Does cellular reprogramming justify the abandonment of human embryonic stem cells?
Kristopher L Nazor, Jeanne F Loring, Louise C Laurent

Author Affiliations

  • Kristopher L Nazor, 1 Center for Regenerative Medicine, Department of Chemical Physiology, The Scripps Research Institute, La Jolla, California, USA
  • Jeanne F Loring, 1 Center for Regenerative Medicine, Department of Chemical Physiology, The Scripps Research Institute, La Jolla, California, USA2 University of California, San Diego, California, USA
  • Louise C Laurent, 3 University of California, San Diego, Department of Reproductive Medicine, La Jolla, California, USA

Many hoped that human embryonic stem cells (hESCs), first generated in 1998 at the University of Wisconsin–Madison [[1]], would herald the beginning of a medical revolution. With the potential of hESCs to generate any cell type in the human body, scientists and clinicians immediately appreciated the possibilities for basic research and therapeutic application.
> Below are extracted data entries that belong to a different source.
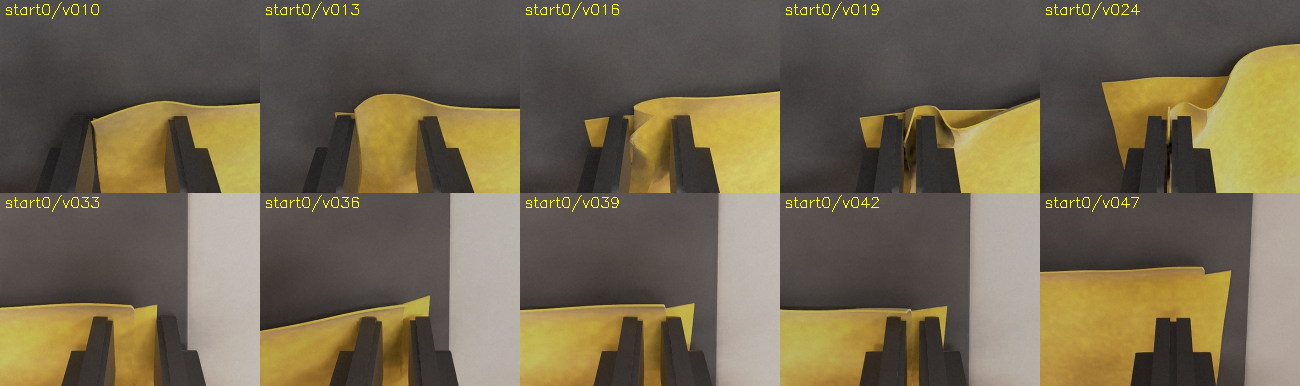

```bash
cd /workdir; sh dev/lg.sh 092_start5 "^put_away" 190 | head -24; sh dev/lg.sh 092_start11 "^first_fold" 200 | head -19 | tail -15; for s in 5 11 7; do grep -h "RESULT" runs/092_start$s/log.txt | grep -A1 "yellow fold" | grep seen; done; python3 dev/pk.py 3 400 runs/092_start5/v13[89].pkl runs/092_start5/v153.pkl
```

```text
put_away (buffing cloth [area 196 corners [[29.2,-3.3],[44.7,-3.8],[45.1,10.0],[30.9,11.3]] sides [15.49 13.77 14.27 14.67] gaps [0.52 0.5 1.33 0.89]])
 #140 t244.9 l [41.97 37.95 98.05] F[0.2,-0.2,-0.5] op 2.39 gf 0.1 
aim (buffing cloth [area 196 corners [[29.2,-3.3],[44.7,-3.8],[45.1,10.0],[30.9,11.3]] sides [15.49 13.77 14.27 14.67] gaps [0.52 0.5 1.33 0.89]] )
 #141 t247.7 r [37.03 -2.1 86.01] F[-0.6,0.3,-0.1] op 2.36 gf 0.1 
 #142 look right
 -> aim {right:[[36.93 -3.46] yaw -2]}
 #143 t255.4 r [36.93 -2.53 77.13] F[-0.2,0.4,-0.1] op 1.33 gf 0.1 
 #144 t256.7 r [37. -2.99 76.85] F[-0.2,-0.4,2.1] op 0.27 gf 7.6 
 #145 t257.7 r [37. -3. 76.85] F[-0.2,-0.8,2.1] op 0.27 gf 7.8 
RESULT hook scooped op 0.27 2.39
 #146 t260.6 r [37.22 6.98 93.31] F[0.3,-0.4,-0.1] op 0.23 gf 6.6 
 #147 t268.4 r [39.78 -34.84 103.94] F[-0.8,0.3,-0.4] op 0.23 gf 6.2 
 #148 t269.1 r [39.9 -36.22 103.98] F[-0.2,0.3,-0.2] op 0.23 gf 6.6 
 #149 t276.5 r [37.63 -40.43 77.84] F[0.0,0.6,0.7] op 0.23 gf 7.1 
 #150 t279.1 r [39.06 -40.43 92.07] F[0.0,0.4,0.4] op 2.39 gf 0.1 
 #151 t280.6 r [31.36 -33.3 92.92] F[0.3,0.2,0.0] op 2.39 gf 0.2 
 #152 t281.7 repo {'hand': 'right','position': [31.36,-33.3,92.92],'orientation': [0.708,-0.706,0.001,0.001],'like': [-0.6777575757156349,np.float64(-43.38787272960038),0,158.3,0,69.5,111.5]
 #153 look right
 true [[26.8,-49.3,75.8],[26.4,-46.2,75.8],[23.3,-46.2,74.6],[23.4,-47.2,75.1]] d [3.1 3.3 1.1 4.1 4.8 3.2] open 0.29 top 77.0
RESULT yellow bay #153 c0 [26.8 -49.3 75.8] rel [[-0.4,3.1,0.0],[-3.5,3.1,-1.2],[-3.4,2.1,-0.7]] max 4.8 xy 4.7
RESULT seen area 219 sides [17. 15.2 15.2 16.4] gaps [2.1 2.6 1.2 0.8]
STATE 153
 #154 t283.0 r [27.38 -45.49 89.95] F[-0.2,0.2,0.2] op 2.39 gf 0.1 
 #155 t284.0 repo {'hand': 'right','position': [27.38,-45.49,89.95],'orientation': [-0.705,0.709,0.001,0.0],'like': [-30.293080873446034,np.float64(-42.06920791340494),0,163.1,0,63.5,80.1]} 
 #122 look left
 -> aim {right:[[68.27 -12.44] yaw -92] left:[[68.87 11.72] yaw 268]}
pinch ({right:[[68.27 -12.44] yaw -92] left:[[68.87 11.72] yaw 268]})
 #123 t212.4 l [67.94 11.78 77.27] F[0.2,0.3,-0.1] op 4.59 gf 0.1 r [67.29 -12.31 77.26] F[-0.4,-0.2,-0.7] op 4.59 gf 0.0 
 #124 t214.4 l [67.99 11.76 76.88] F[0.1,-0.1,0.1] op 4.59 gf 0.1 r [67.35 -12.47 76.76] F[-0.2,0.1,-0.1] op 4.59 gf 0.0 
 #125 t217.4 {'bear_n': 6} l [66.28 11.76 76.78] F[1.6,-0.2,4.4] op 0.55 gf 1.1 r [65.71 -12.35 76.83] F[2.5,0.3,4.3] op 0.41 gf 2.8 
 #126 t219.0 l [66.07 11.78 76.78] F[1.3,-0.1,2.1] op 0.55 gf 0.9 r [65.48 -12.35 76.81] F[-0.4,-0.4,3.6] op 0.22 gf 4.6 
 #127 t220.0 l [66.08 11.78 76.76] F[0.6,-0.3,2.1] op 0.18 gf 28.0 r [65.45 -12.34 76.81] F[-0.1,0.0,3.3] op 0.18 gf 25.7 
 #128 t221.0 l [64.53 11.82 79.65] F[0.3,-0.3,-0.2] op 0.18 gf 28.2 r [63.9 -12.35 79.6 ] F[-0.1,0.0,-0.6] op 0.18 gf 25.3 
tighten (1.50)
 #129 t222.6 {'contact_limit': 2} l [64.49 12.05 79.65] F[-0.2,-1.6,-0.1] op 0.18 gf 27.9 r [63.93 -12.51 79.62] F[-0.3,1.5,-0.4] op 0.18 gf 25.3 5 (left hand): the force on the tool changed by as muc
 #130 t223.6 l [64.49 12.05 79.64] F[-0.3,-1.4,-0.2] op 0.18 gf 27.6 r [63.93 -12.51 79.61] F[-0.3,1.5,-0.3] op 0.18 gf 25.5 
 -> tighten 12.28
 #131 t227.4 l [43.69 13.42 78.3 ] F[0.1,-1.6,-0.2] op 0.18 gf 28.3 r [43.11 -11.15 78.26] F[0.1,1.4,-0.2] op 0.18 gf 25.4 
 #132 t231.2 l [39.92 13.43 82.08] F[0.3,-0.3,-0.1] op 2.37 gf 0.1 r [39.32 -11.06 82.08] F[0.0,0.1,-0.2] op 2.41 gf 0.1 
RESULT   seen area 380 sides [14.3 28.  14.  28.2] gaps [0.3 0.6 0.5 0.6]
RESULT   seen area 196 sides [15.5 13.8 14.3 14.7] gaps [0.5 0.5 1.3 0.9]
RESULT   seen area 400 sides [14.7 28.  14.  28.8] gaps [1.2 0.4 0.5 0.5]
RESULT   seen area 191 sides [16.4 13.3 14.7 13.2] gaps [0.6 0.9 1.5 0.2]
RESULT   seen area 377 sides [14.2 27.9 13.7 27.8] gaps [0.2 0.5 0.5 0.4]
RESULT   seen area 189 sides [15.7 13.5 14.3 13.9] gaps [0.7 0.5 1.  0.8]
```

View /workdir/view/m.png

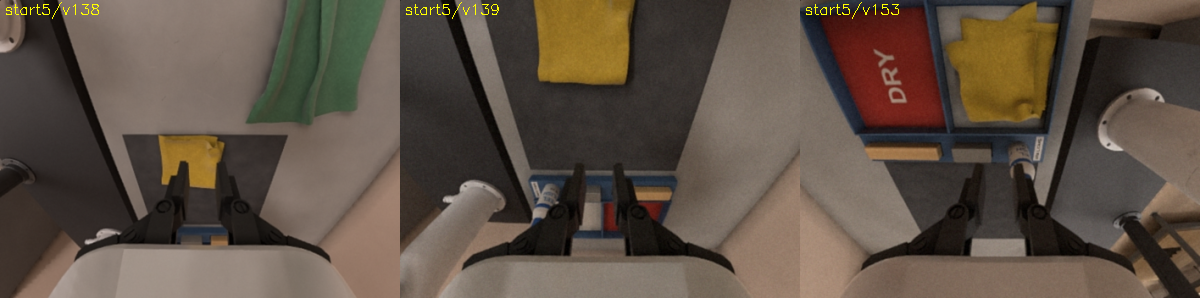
In particular, they hoped that hESCs could be used both to produce specialized cells for transplantation to replace damaged tissue, and to investigate crucial aspects of human development and disease that are not modelled well in laboratory animals.

For reasons both political and technical, however, scientific advances in the early years of hESC‐based research did not come easily. Not only did hESCs turn out to be difficult to derive and grow in the lab, but more importantly, the cell lines were derived from excess preimplantation embryos that had been generated for reproductive purposes. These embryos were inevitably destroyed in the process of harvesting the cells and their use was met with fervid opposition, sparking a highly politicized debate about the morals and ethics of using human embryos for research. The opponents of hESC research were initially successful in convincing law‐makers to place tight restrictions on federal funding of hESC‐based research in the USA and other countries. However, as the general public became aware of the issue through the debate surrounding the campaign to impose these restrictions, most Americans came to approve of the research (http://www.gallup.com/poll/21676/stem‐cell‐research.aspx). Many were inspired to form public advocacy groups calling for state‐level funding initiatives and the removal of restrictions. Leading the way, California's voters passed Proposition 71 in 2004, which allocated $3 billion over a ten‐year period specifically for stem cell research. Ironically, the efforts that had been intended to obstruct the emerging field of stem cell research might have actually promoted scientific progress and public enthusiasm for it.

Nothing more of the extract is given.